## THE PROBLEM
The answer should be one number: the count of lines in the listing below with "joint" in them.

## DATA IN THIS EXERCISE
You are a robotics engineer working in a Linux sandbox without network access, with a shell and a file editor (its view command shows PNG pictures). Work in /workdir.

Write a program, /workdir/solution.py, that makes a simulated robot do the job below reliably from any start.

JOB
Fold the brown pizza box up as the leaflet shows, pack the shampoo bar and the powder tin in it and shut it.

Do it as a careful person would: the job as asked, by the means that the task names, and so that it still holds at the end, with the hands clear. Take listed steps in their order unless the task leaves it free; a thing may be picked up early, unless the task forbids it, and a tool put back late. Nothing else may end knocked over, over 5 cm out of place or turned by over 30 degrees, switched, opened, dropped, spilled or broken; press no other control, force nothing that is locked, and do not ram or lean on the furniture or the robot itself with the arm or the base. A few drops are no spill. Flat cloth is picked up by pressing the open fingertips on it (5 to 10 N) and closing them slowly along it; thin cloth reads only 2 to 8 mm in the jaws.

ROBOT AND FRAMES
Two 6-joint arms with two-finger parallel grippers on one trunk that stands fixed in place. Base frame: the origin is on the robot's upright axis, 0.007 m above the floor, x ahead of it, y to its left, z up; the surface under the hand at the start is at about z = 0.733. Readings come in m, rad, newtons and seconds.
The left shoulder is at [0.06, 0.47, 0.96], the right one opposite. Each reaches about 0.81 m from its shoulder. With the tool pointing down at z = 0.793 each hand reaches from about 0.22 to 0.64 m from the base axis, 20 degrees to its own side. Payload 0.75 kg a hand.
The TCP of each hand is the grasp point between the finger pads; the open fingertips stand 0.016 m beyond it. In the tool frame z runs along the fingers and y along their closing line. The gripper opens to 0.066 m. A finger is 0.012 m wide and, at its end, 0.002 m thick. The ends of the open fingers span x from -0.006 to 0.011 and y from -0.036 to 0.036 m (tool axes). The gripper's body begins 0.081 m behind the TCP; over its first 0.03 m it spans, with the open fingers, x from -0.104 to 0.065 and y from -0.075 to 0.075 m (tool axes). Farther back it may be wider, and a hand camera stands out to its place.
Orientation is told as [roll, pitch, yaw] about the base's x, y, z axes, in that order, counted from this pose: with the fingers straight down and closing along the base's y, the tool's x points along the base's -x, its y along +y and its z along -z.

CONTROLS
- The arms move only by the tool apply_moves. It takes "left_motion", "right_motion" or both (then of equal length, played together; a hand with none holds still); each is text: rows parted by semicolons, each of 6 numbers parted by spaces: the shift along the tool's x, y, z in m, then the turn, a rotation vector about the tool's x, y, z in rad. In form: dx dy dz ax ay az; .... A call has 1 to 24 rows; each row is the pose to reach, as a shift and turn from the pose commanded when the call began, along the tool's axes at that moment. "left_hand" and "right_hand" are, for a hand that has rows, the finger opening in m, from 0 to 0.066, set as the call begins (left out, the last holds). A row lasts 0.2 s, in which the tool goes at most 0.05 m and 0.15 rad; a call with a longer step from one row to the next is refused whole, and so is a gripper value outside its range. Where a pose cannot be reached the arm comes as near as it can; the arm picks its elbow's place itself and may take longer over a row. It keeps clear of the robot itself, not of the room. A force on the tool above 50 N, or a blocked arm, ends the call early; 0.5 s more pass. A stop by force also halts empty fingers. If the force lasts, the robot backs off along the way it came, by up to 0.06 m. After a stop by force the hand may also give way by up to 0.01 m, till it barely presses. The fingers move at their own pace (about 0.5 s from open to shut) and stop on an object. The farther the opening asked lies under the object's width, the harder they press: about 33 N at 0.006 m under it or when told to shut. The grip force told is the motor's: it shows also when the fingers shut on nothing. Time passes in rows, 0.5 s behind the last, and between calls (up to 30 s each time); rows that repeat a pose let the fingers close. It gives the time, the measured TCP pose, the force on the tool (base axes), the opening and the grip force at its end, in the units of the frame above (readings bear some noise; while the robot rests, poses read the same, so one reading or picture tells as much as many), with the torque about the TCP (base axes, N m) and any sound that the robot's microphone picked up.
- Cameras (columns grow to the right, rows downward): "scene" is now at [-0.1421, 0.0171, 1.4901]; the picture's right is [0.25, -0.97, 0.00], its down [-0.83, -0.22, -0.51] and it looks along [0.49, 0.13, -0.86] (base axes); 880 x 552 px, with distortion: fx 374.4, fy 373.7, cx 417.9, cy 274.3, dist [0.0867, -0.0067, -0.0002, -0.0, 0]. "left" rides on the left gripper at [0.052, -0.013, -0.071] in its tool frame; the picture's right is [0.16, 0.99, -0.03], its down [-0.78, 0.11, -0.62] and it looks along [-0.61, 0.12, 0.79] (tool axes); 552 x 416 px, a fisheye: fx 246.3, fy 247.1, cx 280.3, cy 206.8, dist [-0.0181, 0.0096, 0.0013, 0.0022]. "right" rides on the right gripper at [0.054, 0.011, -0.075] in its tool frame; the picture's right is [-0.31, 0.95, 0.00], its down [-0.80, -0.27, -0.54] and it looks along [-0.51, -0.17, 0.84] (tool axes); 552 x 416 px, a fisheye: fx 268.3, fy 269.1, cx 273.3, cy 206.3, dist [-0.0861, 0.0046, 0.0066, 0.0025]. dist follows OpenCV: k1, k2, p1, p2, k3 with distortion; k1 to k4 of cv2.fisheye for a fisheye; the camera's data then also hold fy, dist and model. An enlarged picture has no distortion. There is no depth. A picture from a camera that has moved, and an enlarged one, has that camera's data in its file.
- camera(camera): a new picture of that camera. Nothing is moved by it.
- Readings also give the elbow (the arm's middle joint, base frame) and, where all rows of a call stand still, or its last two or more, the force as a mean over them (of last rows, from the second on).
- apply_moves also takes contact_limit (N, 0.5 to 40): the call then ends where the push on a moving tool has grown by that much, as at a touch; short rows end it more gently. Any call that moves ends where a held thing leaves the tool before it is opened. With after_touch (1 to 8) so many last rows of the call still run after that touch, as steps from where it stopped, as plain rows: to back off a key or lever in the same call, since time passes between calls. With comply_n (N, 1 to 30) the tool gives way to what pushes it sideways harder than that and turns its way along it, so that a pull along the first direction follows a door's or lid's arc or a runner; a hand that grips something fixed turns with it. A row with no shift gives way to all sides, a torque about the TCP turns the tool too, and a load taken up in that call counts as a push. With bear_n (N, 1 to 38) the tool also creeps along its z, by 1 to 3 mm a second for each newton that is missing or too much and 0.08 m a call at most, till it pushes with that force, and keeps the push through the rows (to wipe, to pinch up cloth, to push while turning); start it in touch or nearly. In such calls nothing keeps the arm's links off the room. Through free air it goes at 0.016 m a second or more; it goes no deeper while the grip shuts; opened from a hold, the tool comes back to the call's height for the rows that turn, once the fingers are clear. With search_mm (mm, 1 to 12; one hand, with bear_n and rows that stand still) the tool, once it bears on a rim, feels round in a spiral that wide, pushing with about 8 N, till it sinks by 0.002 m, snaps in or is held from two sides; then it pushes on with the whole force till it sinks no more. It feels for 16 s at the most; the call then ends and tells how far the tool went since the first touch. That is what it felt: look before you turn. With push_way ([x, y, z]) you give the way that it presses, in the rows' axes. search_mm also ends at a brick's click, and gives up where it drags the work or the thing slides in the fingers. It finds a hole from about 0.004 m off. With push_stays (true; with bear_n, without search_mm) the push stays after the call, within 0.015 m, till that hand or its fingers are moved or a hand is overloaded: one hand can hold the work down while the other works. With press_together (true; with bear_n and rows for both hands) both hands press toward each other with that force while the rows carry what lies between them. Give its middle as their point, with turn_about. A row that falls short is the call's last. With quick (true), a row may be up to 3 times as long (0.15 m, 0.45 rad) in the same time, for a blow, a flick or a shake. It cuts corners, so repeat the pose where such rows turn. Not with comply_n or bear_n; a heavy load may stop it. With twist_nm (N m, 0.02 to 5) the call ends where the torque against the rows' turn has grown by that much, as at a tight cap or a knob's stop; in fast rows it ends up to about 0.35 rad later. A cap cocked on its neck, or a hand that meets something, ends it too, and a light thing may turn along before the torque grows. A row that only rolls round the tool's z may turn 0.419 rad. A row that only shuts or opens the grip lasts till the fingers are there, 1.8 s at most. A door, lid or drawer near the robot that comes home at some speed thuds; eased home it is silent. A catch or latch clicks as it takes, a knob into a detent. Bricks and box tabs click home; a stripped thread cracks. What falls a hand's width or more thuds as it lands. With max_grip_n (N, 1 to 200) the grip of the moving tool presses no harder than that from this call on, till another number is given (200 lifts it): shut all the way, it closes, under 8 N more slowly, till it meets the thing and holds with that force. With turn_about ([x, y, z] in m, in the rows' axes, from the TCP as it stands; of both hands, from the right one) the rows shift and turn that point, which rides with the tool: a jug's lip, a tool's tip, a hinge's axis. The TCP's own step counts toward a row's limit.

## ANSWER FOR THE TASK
2